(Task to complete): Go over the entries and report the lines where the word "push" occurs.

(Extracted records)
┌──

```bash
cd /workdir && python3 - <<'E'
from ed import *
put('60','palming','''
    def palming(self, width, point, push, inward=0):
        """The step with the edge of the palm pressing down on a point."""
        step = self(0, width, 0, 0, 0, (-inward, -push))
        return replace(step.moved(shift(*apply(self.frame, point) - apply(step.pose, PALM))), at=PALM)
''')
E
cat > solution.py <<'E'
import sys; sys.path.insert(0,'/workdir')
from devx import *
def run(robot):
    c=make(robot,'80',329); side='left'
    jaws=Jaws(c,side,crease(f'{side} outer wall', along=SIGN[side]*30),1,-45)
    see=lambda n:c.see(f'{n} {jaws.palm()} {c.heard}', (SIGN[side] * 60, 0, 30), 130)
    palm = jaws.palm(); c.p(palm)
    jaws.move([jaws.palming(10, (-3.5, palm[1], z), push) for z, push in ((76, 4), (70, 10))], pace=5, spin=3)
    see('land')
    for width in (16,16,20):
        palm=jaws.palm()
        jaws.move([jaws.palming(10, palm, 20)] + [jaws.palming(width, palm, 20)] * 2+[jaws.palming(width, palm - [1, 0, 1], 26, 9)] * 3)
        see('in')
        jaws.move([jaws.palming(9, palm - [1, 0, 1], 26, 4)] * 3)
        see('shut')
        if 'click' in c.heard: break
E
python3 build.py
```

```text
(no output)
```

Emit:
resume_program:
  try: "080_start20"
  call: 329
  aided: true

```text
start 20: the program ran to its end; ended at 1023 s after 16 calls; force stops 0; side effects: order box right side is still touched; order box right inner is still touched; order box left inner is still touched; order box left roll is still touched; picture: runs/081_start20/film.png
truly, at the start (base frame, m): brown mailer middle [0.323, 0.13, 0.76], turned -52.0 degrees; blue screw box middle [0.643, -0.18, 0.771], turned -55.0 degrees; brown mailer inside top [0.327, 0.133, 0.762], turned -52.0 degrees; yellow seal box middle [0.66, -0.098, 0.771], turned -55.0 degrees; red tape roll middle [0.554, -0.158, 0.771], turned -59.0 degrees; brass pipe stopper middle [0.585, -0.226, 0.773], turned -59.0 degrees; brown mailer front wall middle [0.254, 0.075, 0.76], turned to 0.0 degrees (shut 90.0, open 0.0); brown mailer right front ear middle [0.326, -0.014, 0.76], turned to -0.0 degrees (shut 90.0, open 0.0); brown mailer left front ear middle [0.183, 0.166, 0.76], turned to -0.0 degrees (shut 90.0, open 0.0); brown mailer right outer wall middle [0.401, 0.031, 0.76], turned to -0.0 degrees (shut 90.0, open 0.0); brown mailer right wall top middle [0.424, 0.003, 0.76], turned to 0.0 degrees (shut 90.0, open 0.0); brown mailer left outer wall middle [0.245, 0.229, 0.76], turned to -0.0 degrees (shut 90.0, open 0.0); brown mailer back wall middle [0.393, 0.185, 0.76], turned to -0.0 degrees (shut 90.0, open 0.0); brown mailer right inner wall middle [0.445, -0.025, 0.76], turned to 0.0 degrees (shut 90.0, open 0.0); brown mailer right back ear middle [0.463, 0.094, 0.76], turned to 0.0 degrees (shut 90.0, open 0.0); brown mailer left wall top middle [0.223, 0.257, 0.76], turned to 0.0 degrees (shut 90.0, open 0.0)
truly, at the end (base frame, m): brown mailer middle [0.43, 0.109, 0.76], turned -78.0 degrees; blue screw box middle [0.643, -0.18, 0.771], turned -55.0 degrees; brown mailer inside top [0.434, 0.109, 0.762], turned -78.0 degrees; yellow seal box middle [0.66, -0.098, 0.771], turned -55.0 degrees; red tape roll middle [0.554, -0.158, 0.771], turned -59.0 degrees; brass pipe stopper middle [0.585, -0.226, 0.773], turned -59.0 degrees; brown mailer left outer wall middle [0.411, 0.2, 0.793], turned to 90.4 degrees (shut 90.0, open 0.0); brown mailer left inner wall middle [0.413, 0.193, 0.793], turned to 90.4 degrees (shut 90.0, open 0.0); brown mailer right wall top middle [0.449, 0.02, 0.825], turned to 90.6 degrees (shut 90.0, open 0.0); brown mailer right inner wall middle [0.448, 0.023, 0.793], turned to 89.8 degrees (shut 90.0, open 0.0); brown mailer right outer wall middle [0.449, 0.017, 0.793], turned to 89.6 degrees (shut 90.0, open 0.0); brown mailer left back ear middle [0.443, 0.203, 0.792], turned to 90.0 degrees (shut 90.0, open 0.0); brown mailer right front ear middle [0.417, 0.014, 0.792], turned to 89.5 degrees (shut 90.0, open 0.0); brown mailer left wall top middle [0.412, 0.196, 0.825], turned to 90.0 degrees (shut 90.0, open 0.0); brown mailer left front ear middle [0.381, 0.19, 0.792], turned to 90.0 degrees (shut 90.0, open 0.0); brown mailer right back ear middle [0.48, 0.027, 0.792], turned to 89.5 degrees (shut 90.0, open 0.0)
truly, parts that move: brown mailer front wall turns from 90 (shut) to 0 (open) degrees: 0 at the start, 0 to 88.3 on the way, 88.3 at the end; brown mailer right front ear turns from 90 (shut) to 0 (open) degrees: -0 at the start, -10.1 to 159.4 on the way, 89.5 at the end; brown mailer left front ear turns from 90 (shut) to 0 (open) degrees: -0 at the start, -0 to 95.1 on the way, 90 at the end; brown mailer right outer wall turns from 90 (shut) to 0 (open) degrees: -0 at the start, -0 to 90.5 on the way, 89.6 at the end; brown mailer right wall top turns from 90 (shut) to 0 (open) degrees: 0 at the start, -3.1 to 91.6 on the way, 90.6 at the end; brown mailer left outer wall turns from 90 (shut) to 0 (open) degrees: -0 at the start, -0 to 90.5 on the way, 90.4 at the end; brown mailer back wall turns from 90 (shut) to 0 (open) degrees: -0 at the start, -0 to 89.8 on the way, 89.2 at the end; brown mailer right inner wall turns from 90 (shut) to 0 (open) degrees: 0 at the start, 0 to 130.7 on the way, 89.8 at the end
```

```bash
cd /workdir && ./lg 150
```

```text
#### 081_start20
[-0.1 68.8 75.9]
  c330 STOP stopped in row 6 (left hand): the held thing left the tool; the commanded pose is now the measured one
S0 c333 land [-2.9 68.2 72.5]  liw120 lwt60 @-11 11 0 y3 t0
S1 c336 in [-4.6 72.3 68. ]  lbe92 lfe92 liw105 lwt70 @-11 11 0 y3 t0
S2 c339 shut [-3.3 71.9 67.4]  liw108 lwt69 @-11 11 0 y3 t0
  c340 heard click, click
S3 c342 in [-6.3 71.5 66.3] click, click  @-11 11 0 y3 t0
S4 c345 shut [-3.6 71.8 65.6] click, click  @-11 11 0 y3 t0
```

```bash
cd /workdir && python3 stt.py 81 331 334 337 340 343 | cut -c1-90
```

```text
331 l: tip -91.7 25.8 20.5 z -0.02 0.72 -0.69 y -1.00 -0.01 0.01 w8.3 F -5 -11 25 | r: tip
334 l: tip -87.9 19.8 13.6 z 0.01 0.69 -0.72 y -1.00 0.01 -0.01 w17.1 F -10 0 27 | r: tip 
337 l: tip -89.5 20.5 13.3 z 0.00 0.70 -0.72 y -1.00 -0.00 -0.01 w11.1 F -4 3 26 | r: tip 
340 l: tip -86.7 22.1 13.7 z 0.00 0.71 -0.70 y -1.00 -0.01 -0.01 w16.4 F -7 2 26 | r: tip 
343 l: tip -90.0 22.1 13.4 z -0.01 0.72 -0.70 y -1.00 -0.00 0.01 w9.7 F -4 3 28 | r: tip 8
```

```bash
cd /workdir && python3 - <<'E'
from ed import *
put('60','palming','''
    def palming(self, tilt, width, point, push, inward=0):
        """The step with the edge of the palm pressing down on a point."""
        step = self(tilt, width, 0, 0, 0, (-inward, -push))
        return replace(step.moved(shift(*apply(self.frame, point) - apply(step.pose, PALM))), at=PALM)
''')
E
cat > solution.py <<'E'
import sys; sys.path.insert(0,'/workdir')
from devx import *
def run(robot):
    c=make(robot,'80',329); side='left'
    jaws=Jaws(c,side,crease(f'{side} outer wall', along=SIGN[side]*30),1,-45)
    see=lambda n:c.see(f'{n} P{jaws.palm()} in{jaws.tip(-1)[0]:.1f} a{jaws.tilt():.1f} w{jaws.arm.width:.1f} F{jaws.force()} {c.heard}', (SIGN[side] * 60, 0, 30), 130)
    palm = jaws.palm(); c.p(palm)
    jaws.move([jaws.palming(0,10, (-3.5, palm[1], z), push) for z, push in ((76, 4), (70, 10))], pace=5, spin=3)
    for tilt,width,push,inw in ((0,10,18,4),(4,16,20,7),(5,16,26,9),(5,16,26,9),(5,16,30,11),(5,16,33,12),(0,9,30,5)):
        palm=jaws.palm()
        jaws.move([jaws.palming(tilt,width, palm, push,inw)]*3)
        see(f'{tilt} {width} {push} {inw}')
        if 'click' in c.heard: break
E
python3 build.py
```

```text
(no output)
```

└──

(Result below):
    def palming(self, width, point, push, inward=0):
        step = self(0, width, 0, 0, 0, (-inward, -push))
    jaws.move([jaws.palming(10, (-3.5, palm[1], z), push) for z, push in ((76, 4), (70, 10))], pace=5, spin=3)
    def palming(self, tilt, width, point, push, inward=0):
        step = self(tilt, width, 0, 0, 0, (-inward, -push))
    jaws.move([jaws.palming(0,10, (-3.5, palm[1], z), push) for z, push in ((76, 4), (70, 10))], pace=5, spin=3)
    for tilt,width,push,inw in ((0,10,18,4),(4,16,20,7),(5,16,26,9),(5,16,26,9),(5,16,30,11),(5,16,33,12),(0,9,30,5)):
        jaws.move([jaws.palming(tilt,width, palm, push,inw)]*3)
        see(f'{tilt} {width} {push} {inw}')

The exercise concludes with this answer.